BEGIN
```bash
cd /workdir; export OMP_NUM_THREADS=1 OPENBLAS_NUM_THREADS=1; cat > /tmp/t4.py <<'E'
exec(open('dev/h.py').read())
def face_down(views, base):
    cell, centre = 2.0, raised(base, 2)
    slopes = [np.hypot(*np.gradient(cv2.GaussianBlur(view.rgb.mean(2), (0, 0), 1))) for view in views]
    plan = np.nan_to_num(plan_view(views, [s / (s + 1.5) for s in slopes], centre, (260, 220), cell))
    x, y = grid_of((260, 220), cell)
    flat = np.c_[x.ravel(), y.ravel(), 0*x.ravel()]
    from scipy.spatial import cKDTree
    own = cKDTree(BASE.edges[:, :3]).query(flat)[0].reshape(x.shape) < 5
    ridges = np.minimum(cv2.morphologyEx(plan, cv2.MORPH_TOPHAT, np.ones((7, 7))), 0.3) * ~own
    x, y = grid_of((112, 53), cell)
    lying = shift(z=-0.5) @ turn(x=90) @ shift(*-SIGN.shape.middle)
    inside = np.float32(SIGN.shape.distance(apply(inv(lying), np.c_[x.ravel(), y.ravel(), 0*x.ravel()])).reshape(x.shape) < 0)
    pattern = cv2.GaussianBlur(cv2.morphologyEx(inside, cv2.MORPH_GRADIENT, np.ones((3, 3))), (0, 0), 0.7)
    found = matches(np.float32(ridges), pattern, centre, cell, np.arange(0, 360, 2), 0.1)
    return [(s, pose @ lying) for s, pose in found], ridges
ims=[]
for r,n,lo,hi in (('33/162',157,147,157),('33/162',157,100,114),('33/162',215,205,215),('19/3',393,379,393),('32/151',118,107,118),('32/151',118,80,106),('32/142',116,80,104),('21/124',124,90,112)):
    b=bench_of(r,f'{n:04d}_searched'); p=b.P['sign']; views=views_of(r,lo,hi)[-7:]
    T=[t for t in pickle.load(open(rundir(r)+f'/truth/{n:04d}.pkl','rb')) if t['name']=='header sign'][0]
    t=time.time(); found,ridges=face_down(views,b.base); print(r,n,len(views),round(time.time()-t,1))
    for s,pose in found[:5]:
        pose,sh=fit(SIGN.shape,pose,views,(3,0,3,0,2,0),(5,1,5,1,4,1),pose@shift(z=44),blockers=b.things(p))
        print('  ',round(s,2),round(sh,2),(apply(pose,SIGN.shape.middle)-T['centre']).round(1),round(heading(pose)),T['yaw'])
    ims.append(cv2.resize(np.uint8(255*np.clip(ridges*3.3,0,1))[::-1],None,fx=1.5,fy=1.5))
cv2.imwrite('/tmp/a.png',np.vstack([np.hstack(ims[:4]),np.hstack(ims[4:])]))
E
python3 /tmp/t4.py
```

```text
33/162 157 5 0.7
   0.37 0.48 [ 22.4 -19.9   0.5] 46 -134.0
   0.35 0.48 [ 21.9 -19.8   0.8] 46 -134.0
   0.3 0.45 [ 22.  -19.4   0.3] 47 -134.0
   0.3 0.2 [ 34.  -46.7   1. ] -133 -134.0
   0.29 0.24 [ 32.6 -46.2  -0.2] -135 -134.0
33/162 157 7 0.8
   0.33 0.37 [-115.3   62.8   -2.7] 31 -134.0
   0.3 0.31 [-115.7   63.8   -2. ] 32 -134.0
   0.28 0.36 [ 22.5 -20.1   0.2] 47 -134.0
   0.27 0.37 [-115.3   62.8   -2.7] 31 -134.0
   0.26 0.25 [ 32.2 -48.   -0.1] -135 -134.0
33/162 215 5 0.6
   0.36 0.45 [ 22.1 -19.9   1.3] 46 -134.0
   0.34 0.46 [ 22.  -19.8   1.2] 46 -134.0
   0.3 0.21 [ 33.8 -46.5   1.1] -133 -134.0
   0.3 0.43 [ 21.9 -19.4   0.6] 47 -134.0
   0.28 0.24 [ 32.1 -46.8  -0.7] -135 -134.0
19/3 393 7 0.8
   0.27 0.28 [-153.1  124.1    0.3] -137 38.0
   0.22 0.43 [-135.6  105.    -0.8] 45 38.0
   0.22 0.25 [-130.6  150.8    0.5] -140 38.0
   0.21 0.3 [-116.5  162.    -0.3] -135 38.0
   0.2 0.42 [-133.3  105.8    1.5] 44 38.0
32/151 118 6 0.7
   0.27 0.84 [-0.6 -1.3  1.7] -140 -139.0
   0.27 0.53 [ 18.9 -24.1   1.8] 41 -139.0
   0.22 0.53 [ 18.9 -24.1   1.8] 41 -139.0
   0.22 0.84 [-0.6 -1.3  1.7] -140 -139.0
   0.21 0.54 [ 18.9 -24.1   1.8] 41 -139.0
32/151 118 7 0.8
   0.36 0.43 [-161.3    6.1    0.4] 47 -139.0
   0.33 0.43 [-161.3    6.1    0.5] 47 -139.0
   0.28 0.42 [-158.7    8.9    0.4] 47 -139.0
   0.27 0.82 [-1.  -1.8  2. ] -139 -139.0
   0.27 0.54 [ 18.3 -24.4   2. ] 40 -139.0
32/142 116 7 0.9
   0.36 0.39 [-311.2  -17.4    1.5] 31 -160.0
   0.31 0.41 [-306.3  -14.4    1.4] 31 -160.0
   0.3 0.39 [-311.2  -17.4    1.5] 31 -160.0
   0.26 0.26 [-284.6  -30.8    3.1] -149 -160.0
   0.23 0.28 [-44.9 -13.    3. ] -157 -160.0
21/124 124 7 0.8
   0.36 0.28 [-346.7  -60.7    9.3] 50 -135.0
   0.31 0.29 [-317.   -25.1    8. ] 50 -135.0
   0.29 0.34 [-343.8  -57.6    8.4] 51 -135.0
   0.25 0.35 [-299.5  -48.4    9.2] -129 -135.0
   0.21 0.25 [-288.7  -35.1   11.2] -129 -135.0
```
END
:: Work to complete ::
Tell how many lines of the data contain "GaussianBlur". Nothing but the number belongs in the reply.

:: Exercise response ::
2